Commercial transportation companies can’t just hope for favorable legal outcomes in traffic accident cases at a time when nuclear verdicts have become the norm, according to Lew Bricker, an attorney with Amundsen Davis, LLC. During Captive Resources’ March Risk Control Webinar, Bricker shared a few proactive strategies that could help companies limit the risk of nuclear verdicts — i.e., jury awards of $10 million or more. Read on for Bricker’s perspective on how to level the “legal playing field.”
Bricker quantified substantial increases in settlements and verdicts against transportation companies over the past few years. He cited a 2020 American Transportation Research Institute (ATRI) study of 600 cases from 2006 to 2019 revealing that nuclear verdicts jumped from 26 from 2006–2011 to 300 from 2014–19.
According to Bricker, several broad economic and societal trends are contributing to nuclear verdicts, including:
The U.S. Dollar is about one-third as valuable as it was 40 years ago, and average prices jumped by about 20% from March 2020 to January 2024. Also, medical costs of $1 million in 1982 would now be $6.02 million.
Large companies have become increasingly popular targets for plaintiff’s attorneys, according to Bricker.

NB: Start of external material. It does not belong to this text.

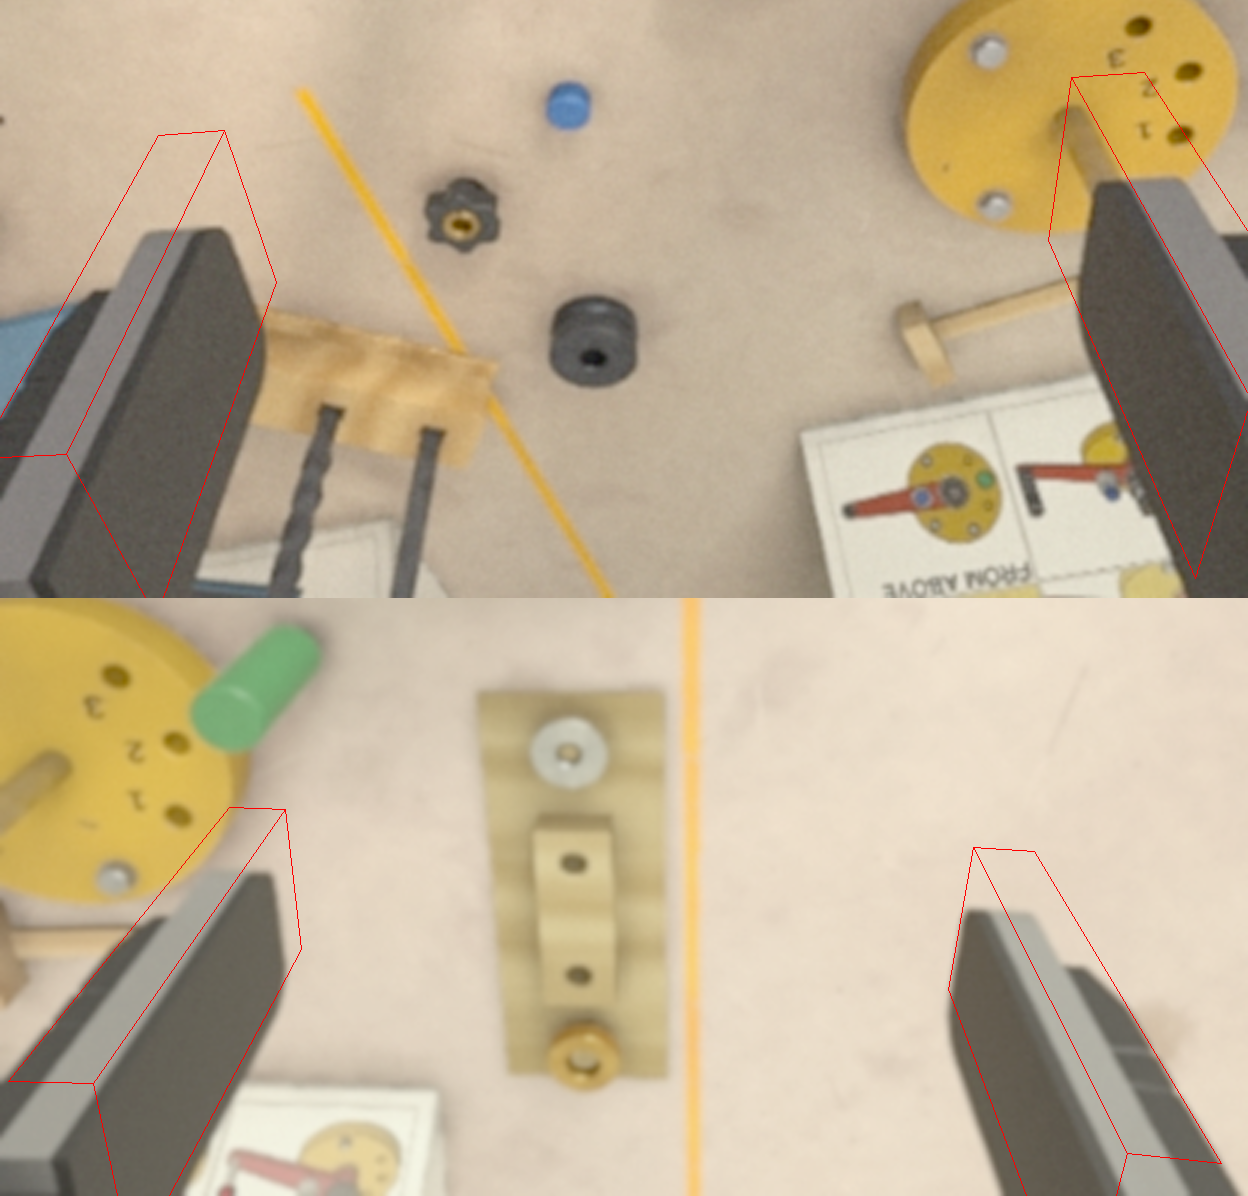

Also, while juries have a strong affinity for companies like Amazon that sell them goods and provide last-mile delivery, they are less sympathetic to third-party logistics partners.
Based on failed federal legislation in recent years, congressional sentiment appears to have shifted away from support for tort reform, regardless of party affiliation.

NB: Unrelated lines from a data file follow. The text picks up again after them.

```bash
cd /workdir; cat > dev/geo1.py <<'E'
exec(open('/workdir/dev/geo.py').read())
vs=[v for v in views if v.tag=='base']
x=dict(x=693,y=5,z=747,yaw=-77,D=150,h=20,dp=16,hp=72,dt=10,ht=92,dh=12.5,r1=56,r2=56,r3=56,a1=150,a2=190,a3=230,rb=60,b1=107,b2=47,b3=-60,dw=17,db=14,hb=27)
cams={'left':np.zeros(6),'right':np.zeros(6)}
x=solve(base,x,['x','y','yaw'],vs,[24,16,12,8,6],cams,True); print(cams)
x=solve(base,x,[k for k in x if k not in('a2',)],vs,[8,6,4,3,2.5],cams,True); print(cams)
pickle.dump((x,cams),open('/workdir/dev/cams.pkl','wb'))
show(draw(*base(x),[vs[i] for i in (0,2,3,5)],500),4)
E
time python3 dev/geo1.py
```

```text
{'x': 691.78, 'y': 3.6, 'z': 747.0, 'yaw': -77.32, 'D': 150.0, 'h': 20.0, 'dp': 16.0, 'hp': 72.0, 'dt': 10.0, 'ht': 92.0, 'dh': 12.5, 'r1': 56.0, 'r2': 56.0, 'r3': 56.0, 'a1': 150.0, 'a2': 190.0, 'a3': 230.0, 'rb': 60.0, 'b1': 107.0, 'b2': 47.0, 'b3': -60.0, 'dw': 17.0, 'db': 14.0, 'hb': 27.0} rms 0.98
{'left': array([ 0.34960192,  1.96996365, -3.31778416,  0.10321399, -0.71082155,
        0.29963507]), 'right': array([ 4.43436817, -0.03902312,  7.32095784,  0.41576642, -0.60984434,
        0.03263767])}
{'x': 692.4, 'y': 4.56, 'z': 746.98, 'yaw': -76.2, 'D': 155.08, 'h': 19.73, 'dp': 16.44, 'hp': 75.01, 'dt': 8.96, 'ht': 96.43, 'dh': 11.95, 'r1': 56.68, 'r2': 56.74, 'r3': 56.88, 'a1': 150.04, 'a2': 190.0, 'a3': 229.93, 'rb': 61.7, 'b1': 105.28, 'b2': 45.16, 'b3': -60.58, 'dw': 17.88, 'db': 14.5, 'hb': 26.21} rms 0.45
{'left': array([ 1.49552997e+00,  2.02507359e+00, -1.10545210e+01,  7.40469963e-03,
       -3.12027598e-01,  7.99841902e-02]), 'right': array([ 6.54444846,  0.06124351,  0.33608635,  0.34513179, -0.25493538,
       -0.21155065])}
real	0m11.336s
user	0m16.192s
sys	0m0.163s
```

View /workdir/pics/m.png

You can download an Executive Brief from the Insurance Information Institute for more insight into the impact of these trends on jury verdicts and commercial insurance costs.

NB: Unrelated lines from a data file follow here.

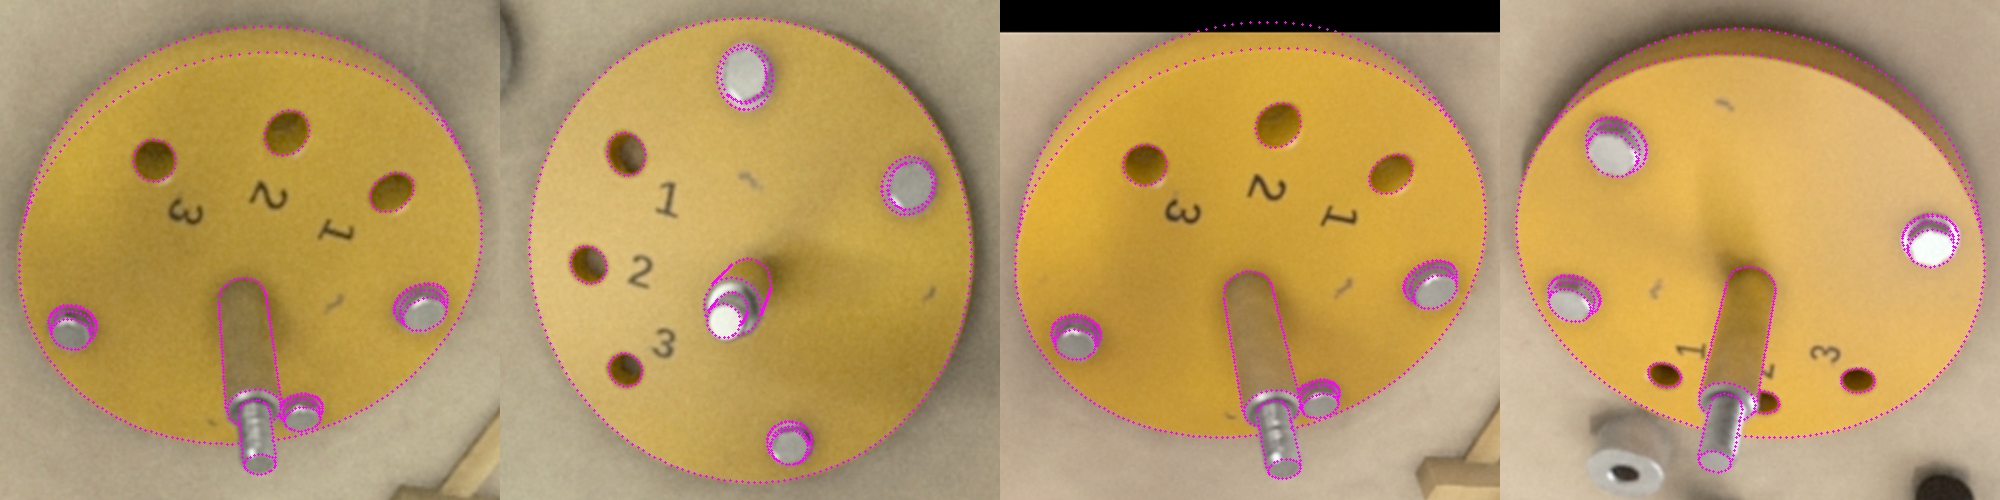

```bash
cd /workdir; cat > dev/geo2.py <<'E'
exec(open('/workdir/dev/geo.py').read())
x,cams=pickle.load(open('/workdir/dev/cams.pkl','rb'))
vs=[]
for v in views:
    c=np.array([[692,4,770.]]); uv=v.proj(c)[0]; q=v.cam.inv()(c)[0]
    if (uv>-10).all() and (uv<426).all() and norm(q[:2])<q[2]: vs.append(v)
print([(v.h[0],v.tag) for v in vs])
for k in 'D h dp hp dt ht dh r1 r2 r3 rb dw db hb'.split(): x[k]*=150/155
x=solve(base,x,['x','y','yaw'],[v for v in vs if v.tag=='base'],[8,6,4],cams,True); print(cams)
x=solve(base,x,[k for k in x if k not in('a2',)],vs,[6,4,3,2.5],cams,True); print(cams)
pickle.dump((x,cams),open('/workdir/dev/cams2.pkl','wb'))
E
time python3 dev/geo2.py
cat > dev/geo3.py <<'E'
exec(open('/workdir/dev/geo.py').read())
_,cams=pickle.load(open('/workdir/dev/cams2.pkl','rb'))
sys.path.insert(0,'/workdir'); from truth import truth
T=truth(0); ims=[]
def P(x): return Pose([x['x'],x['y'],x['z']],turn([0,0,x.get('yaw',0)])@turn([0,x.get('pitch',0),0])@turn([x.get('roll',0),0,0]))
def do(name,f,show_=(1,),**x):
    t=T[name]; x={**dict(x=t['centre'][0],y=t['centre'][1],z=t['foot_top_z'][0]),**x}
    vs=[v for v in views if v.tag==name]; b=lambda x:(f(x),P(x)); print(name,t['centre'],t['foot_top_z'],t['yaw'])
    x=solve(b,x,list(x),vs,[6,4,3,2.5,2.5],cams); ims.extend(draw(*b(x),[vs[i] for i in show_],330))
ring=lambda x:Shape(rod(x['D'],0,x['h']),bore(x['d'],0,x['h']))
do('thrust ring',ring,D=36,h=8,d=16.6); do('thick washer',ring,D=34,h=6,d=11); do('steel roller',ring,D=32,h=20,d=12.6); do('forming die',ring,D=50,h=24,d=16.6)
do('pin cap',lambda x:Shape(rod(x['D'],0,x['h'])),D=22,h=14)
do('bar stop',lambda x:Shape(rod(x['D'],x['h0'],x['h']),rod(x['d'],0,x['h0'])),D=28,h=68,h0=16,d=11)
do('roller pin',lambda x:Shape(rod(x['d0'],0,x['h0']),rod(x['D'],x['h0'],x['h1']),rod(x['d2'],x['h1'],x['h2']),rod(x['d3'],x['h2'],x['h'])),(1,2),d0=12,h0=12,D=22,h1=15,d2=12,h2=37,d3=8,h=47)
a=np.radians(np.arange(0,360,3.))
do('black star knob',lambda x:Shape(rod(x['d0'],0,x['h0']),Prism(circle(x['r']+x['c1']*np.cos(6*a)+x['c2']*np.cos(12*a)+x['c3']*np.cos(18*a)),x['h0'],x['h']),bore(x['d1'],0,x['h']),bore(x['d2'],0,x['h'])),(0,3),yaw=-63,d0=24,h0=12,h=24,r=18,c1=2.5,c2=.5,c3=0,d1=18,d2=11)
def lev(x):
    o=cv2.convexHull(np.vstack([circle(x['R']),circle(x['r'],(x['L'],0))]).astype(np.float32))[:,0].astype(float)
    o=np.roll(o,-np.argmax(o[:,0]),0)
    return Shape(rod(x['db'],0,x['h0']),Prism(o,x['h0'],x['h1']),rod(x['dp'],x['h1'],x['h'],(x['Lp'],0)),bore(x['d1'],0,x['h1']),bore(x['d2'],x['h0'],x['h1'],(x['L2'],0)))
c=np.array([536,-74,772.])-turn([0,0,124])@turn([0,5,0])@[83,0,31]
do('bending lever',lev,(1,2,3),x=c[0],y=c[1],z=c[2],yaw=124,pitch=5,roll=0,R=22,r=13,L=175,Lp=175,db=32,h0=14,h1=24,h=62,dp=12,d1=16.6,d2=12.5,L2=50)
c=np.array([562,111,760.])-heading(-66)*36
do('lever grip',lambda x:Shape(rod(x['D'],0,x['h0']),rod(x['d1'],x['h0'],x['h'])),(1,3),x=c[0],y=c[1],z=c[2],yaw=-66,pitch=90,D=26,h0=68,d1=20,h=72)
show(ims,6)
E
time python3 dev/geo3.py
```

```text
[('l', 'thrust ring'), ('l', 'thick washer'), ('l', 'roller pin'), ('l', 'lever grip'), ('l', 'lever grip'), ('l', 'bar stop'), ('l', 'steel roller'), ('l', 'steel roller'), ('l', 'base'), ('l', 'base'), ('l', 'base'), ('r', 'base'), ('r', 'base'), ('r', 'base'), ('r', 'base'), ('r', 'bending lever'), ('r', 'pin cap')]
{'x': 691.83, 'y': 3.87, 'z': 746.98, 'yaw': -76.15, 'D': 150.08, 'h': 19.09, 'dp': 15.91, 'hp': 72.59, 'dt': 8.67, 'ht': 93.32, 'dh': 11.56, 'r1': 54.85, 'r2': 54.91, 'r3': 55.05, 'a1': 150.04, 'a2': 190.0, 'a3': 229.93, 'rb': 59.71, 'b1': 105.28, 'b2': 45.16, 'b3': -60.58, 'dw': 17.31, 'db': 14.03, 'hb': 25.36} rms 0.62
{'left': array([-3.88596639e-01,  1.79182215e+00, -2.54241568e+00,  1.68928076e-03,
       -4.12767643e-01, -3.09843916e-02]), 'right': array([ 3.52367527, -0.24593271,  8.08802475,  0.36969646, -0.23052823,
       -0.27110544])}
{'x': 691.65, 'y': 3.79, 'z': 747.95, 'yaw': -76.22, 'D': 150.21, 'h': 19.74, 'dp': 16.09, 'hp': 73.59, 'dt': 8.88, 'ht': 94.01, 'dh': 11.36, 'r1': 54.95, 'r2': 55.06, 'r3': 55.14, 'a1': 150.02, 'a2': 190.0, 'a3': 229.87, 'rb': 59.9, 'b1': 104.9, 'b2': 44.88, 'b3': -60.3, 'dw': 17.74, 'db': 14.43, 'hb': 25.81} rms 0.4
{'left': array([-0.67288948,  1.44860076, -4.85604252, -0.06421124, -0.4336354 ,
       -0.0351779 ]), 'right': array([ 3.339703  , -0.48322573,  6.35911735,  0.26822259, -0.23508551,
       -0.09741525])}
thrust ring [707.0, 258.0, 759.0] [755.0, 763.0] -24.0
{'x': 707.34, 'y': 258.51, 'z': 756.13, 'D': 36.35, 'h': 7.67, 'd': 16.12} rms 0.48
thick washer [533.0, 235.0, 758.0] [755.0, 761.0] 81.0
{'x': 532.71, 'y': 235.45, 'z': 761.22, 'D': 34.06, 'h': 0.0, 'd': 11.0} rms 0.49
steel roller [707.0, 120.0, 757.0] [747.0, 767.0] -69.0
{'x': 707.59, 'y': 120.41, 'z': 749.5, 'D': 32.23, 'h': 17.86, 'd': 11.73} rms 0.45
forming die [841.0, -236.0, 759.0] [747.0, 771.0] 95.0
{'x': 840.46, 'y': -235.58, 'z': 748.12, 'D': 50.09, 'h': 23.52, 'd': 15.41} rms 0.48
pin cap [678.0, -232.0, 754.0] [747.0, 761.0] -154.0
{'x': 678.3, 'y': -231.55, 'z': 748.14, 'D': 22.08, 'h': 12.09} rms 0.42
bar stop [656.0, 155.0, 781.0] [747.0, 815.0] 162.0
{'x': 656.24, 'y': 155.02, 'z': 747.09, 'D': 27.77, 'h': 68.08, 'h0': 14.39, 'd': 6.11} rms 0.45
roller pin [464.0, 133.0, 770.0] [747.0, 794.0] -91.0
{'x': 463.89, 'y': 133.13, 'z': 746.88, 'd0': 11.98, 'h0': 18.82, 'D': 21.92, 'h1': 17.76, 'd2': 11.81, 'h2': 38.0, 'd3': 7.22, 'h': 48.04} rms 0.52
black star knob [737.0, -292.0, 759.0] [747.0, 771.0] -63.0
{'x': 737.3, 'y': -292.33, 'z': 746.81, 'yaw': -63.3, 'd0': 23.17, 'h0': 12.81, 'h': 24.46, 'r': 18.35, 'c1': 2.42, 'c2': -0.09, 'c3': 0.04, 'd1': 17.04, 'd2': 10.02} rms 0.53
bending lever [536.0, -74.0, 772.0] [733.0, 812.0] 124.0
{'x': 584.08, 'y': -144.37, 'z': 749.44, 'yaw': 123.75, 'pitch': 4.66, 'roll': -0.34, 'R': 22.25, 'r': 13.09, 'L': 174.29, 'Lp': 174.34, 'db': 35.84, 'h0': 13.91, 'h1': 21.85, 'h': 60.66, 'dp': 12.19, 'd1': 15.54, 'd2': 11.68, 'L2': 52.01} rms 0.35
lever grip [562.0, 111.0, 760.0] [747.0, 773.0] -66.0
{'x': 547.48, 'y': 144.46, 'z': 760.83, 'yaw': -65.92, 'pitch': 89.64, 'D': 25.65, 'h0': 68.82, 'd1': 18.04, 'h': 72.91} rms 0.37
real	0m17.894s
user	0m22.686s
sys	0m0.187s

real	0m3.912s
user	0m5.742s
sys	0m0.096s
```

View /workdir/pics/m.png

Bricker indicated that plaintiffs’ attorneys have gained the upper hand on defense attorneys in recent years. He said they are particularly exploiting the impact of economic and societal trends on jury sympathy. An increasingly sophisticated jury sympathy strategy manifests itself in several ways, Bricker said:
Increasingly, plaintiffs’ attorneys are appealing to the instinctive fight-or-flight area of the brain that human jurists share with reptiles. They argue that a transportation company that allegedly violated a government or company safety rule presents a threat to the entire community, and assessing a large damage award is the only realistic deterrent.
Plaintiffs’ attorneys often argue that the defendant knowingly hired and continued to employ a driver with a poor driving record who was involved in an accident. They also might argue that the driver was not trained or supervised to ensure that they used safe driving techniques.
This doctrine holds that an employer and an employee acting within the scope of his employment comprise a single liable entity in regard to an accident. However, when negligent entrustment applies to a case in some states, the plaintiff’s attorney can pursue a direct cause of action against the employer with a separate allocation of fault, a case value multiplier.
Bricker cited an example of how this strategy can work against defendants: a 2014 accident in Texas. The plaintiff was awarded $89.7 million despite having lost control, crossed an interstate median, and collided with a tractor-trailer during an ice storm. The plaintiff’s attorney successfully argued that Werner Enterprises’ student truck driver followed an expeditious route through hazardous weather conditions and failed to drive with extreme caution per federal regulations — despite traveling at 50 mph.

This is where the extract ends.